Correction: This story has been corrected to reflect Sunset Valley's sales tax revenue has grow by about 3% over the past five years.

The city of Sunset Valley—with a small population and a large retail center located within the city of Austin—is in the process of transitioning from its current marketing firm to develop a more robust brand and image for the city.

In October, Sunset Valley City Council posted a request for proposals for city marketing services, but on Dec. 17 voted to close the process without selecting a bid. City staff will present a new RFP to City Council in January.

Sunset Valley has seen its sales tax revenue grow by about 3% over the past five years, a rate lower than most of its neighboring cities. In November, Mayor Rose Cardona told Community Impact Newspaper that she was ready for a change in marketing and branding for the city.

“I want Sunset Valley to be more of a destination, where people are not saying that they’re going to one store, but ‘I’m going to Sunset Valley,’” she said. “I can go have a nice lunch; I can sit at a nice patio; I can go buy my stuff here; and the kids can do some things.”


Why now?

Sunset Valley has contracted marketing services with Austin-based White Hat Agency since 2016. According to city documents, White Hat has handled promotion of the city’s holiday, spring and back-to-school campaigns; annually updated the city’s business map; and advertised events and promotions online, through direct mail and radio.

However, the city’s community and economic development committee, or CED, has been working in recent years to develop a branding strategy for the city, with the goal of making Sunset Valley a local destination for shopping, entertainment and recreation. The committee hopes a new marketing team can help pull the city’s ideas together.

“[CED] had been working very diligently in branding Sunset Valley,” CED Chair Penny Cedel said in November. “We realized that we in Sunset Valley do things well, but we do it in a stealth mode. To grow any further we had to come out of that shell.”


Cardona said that once Council Member Phil Ellett became the liaison for the committee in 2018, CED work began taking the forefront more often. She said it showed that CED and the city were ready to take the next steps in marketing.

“For me, I’m ready for a change because I haven’t seen much change in our shopping district for the last few years in terms of marketing and branding,” Cardona said. “There are a handful of things that showed me that we need somebody new [as a firm].”

Branding around assets

Ellett said that he is hoping a firm will create a strategy that uses all modern marketing tools available.


“What I’m looking for is [a marketing firm] that creates something that touches all tools available—digital, social media, print for some things—is creative and excited to work with us,” he said. “Not abandon what we have [now], but to take it to the next level.”
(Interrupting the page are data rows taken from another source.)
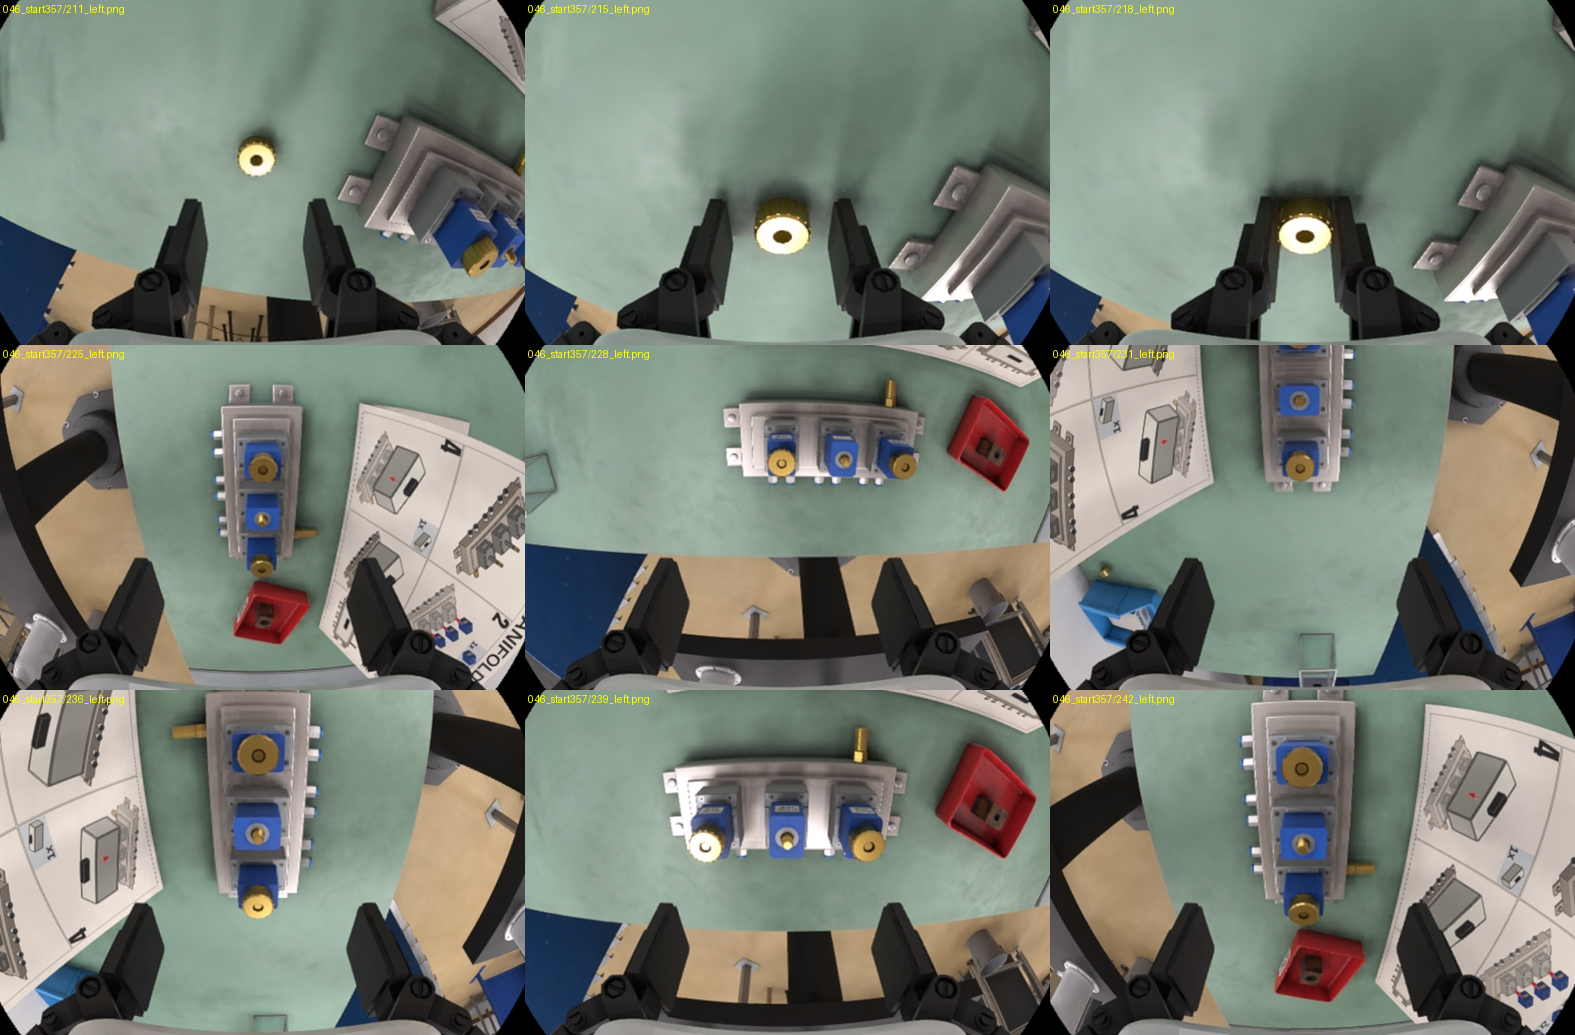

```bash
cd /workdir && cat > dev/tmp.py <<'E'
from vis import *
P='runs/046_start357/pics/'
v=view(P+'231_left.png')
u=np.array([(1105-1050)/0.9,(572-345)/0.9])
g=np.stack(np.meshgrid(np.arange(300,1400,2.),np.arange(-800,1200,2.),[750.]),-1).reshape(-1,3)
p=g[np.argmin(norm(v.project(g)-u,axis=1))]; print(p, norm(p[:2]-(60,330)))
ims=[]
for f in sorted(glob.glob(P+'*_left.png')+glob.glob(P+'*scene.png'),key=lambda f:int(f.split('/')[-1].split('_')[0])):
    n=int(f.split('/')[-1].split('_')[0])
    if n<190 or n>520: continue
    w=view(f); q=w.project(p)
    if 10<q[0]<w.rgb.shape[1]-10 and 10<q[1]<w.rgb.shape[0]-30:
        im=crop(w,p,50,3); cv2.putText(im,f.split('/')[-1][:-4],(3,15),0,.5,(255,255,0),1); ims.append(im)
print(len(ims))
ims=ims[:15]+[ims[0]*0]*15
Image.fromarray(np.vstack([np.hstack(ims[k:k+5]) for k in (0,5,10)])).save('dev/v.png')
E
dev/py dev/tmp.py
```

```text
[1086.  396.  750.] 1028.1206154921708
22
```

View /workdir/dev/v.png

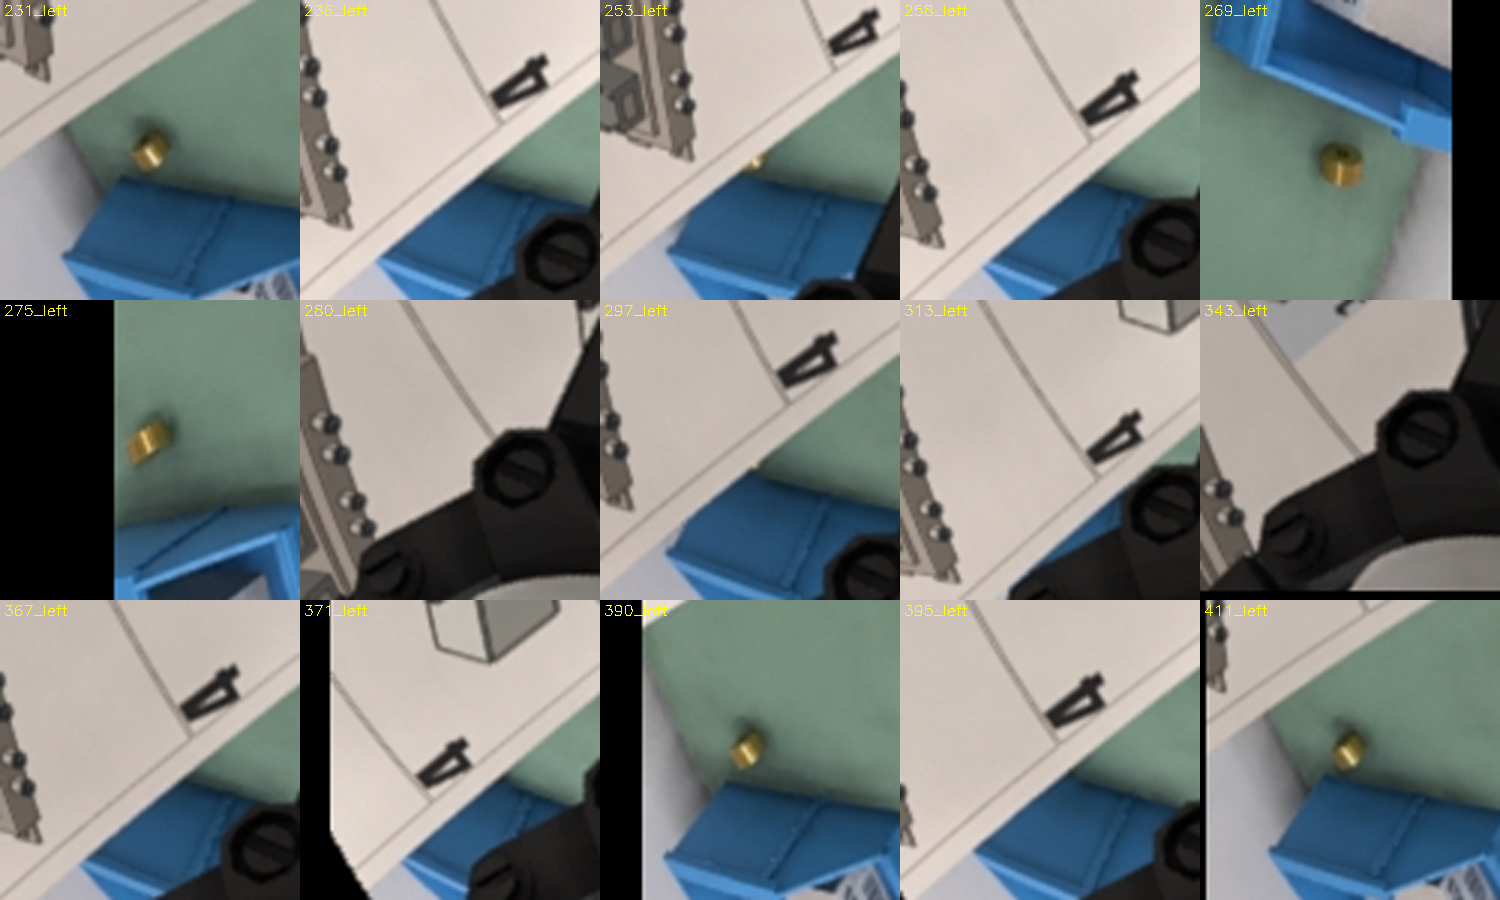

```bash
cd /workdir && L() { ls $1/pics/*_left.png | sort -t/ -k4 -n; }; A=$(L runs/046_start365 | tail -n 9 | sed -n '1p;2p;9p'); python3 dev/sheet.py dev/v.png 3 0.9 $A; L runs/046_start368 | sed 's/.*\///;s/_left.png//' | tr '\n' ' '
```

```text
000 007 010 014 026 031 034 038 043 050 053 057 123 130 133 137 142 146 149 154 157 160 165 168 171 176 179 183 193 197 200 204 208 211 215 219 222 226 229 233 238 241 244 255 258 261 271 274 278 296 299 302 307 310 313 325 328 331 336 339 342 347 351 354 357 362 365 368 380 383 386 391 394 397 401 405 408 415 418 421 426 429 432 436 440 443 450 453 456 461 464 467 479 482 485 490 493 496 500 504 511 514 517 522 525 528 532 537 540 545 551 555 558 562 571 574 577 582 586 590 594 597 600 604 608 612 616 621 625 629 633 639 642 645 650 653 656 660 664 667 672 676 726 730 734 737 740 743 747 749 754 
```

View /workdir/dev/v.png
However, Ellett said a marketing campaign “is the beginning” of creating an image that works for the city and its retailers, and promotes city assets.

“We have a great selection of stores; we just need to know how to bring it all together in a way that identifies Sunset Valley,” Ellett said.

According to Cardona, some of those assets include city green spaces, the farmers market and the city’s relationship with the Violet Crown Trail—which could link users from Austin to Sunset Valley’s retail center.


She said she hopes a marketing firm will help develop ideas to promote the trail, which could also lead to future development that fits in with an overall image of the city.

The future of Sunset Valley

Cardona said that while the city has great tenants, the shopping centers as a whole leave much to be desired. Future development, tenants and renovations could help modernize the centers.

City Administrator Sylvia Carrillo said that the city’s current shopping centers are based on an older shopping model. Newer centers include parking garages instead of “seas of parking,” encourage walkability, and include different landscaping and lighting, she said.


“Those are all things we’re not necessarily talking about yet,” she said. “But, [marketing] touches everything, even the land-development code, so there are lots of moving parts to this.”

Another opportunity to attract visitors is the Uplands Tract along West Hwy. 290, which could be developed in the future based on marketing strategies.